Gold finished down on the week as the news of less quantitative easing by the Fed was enough for the bears to overtake the bulls. The XAU/USD pair traded as low as 1187.20 but managed to close just above the 1200 after investors decided to take some of profit off the table on a possible double bottom formation. The primary driver of gold prices last week was the Fed's policy decision to throttle down from its ultra-accommodative monetary policy stance. I think also the perception that the stock market rally will continue through the first quarter of 2014 dulled the shiny metal's attractiveness. Because of that I will also keep an eye on the major stock markets as well as the USD/JPY pair. If stocks extend their gains, there will be even less reason for investors to buy gold.

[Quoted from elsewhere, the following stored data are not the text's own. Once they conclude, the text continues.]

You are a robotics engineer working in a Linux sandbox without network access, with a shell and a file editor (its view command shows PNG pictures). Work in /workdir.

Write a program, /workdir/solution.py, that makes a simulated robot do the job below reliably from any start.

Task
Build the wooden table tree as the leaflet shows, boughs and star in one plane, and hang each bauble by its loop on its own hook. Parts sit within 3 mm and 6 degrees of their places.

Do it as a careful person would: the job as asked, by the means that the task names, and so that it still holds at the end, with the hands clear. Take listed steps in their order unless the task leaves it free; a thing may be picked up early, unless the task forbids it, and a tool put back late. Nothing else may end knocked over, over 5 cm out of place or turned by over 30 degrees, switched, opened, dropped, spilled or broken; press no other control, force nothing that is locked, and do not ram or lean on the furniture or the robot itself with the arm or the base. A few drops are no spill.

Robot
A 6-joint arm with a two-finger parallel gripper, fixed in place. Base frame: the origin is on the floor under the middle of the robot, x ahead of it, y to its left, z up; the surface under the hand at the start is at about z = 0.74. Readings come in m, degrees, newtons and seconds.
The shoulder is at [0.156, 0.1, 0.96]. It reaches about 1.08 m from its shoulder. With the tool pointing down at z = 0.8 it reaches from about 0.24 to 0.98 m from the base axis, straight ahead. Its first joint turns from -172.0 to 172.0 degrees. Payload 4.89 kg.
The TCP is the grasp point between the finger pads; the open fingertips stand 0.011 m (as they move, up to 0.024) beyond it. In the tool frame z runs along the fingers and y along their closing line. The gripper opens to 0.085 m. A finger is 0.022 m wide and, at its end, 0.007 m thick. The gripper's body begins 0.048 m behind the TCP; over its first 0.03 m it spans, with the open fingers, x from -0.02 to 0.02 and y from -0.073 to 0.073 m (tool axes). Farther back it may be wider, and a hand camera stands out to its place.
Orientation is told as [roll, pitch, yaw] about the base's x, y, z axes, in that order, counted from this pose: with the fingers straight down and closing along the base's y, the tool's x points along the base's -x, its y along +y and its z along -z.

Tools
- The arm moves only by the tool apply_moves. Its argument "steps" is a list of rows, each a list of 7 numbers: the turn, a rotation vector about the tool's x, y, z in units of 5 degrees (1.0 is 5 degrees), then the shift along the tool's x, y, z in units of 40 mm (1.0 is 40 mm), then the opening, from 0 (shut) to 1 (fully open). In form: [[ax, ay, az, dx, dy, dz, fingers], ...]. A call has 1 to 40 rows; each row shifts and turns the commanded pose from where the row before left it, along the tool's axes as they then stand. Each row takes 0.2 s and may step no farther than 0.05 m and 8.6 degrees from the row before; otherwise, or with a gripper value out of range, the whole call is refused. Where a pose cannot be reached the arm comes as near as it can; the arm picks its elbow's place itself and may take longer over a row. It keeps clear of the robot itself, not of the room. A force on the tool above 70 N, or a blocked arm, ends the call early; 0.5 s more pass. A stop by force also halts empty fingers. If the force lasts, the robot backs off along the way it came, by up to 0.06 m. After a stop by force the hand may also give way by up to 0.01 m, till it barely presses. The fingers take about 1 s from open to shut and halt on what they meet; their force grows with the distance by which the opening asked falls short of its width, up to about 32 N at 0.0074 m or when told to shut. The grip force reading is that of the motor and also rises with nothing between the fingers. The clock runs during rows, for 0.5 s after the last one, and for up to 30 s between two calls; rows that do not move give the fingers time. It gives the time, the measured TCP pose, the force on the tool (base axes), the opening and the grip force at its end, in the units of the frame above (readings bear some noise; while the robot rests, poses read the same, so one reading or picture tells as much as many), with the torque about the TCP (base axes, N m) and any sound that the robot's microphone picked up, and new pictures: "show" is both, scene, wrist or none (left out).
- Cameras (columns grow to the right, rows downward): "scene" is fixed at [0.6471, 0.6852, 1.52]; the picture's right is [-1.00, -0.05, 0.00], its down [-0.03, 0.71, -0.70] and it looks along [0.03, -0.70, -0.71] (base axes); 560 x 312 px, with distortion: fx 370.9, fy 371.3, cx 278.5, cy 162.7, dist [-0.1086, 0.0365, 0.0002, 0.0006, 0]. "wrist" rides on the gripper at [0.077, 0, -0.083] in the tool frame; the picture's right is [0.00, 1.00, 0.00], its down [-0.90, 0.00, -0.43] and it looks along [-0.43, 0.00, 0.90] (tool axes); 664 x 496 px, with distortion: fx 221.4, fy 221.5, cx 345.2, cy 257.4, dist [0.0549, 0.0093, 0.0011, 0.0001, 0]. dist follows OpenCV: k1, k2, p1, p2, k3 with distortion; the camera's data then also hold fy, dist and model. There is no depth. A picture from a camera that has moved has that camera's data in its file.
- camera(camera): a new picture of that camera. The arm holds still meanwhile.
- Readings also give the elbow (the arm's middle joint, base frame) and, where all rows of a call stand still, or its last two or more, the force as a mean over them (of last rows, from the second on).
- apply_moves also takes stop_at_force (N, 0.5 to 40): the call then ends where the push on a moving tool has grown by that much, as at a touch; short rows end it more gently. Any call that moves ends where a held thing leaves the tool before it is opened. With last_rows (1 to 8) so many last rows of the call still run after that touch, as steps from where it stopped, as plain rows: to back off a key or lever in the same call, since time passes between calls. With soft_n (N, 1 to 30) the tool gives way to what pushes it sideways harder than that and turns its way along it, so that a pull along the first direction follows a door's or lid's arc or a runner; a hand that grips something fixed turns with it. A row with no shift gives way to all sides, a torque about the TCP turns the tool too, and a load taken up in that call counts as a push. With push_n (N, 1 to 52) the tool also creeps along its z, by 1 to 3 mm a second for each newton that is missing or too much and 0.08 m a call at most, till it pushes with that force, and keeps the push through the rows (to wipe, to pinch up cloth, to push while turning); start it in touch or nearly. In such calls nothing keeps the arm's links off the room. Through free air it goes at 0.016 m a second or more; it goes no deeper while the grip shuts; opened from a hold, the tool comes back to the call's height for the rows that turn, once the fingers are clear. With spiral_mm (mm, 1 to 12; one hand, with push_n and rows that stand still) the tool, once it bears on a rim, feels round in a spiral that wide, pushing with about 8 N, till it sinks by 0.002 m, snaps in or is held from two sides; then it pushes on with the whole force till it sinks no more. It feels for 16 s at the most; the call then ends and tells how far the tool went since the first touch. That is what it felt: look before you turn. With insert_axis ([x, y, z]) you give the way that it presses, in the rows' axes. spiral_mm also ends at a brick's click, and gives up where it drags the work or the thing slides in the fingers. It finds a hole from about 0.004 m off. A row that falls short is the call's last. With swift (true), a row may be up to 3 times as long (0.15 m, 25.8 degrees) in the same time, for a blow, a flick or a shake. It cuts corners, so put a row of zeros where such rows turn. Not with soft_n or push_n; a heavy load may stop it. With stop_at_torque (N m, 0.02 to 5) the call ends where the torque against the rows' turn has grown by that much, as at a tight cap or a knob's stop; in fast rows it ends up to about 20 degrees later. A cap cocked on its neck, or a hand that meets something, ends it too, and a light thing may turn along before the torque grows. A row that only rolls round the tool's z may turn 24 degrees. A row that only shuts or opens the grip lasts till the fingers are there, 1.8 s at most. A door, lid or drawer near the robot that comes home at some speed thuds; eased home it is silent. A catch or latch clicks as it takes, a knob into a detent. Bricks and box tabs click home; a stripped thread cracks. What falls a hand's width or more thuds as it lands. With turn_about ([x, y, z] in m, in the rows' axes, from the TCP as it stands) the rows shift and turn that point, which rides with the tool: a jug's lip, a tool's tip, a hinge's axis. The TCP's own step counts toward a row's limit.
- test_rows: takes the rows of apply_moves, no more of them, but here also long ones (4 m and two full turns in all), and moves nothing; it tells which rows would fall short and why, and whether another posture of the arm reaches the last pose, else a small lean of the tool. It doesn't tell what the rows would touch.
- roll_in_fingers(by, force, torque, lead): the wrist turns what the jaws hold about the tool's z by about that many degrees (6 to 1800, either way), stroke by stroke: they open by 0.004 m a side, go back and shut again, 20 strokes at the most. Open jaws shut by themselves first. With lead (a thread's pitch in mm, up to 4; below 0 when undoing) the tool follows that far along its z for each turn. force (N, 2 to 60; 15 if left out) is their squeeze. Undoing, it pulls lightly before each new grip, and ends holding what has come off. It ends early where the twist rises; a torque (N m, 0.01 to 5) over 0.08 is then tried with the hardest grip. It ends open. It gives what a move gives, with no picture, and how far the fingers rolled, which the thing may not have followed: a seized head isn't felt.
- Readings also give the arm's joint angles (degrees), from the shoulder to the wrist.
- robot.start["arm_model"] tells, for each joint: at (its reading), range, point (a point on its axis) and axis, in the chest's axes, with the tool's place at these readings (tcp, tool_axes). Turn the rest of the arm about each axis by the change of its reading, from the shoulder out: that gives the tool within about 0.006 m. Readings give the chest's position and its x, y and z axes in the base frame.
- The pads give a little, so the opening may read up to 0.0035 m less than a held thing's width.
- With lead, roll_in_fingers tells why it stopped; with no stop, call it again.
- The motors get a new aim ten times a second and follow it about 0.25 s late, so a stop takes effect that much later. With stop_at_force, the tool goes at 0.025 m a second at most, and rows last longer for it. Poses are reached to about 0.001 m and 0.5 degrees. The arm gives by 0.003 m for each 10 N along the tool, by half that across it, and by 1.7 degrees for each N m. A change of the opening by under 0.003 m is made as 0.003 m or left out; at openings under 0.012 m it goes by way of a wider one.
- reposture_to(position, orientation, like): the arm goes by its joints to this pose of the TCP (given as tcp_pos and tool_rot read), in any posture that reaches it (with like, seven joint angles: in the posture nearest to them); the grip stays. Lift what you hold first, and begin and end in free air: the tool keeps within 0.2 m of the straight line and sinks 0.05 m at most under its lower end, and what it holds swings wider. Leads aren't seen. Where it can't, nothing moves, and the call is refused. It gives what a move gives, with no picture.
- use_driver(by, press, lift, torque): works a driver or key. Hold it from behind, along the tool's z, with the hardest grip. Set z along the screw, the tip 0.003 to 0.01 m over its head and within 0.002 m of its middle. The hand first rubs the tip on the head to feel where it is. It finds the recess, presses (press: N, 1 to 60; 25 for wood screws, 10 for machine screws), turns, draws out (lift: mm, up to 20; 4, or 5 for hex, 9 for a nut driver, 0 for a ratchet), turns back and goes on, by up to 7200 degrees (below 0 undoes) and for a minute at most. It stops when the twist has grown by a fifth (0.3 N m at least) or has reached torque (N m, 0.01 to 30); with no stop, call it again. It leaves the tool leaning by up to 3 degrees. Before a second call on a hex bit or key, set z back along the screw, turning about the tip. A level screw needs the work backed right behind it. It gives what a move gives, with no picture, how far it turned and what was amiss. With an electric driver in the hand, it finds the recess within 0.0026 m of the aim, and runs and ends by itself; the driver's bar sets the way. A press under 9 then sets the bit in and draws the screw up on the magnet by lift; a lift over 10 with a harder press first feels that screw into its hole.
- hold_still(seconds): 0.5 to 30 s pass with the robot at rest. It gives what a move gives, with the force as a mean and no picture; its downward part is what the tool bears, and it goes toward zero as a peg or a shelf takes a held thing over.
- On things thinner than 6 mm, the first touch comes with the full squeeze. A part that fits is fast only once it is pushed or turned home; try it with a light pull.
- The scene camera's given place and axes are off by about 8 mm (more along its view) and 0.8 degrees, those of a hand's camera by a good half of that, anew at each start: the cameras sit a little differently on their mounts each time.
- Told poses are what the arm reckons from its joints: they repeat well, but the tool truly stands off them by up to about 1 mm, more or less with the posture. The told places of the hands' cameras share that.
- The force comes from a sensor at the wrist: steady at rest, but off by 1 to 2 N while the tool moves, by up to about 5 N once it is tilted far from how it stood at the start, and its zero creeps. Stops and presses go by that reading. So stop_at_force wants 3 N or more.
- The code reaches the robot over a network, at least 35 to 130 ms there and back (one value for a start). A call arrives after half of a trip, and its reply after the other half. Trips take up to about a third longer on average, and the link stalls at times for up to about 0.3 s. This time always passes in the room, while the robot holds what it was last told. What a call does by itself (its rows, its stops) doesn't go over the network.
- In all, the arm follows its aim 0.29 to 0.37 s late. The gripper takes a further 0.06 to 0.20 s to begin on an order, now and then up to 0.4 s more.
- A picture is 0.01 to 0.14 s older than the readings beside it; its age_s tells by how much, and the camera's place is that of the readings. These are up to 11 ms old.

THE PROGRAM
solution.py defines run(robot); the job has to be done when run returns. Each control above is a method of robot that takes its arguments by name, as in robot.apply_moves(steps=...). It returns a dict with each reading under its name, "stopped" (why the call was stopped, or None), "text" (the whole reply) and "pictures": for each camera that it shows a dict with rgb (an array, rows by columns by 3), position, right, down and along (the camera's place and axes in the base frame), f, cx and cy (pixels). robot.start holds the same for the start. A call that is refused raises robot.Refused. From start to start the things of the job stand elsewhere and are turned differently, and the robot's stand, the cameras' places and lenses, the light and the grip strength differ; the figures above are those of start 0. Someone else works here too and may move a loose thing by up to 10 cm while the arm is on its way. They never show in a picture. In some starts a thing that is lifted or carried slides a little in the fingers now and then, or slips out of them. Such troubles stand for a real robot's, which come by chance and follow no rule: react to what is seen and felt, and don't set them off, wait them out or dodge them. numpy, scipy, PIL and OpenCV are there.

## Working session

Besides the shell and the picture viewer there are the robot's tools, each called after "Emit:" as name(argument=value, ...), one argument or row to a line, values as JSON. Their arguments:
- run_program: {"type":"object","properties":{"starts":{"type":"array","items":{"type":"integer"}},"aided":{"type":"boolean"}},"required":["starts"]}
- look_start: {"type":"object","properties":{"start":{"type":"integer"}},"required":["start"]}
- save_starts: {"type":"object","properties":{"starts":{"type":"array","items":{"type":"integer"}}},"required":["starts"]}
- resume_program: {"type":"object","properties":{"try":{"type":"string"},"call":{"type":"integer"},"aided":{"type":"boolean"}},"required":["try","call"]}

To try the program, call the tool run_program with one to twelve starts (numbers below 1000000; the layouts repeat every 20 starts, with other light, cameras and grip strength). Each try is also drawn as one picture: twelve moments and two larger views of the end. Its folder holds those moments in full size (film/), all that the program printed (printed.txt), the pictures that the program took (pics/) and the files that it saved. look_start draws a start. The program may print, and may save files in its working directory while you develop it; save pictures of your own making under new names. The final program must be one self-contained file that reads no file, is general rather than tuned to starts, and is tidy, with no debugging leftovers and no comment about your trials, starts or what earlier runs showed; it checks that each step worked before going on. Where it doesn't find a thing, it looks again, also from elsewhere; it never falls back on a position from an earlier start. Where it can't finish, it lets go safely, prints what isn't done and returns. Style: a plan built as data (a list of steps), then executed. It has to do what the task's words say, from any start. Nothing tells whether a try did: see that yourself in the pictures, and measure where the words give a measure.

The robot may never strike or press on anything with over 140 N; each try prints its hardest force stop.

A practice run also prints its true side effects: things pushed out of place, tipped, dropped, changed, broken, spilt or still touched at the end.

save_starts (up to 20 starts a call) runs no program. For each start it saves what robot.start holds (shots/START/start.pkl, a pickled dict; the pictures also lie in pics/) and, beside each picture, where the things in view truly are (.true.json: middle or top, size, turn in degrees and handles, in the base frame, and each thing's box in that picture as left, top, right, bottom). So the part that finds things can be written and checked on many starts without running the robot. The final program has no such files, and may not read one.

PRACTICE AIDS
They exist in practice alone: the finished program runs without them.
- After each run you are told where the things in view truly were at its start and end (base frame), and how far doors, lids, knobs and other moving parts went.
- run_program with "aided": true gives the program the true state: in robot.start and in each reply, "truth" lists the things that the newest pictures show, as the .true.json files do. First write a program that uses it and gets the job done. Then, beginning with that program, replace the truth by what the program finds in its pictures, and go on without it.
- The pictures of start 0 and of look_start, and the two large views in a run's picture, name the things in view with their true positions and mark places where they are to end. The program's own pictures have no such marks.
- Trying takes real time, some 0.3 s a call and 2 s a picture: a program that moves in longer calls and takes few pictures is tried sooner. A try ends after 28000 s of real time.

Friday's data from the Commodity Futures Trading Commission (CFTC) show that speculative investors on the Chicago Mercantile Exchange reduced their net-long position in gold to 25904 contracts, from 26380 a week earlier. Speaking strictly based on the charts, the overall trend will remain bearish while the XAU/USD pair remains below the Ichimoku clouds almost on all time frames.
Trading within the descending channel formation dating back to the August also supports this theory. However, as I mentioned in the previous analysis, the 1180 level may remain intact in the short-term while most investors take a break for the holiday. On the 1-hour time frame, we have a bullish Tenkan-sen (nine-period moving average, red line) - Kijun-sen (twenty six-day moving average, green line) cross but in order to confirm that the pair gained enough momentum to march towards the 1225 level, the bulls have to push prices above the 1213 - 1215.80 resistance area.
Only a close above the 1225 level could ease bearish pressure and take us back to the 1237 level. If the downward pressure continues and prices break below the 1180 support level, we may see another sell-off which will target the 1160 - 1138 zone.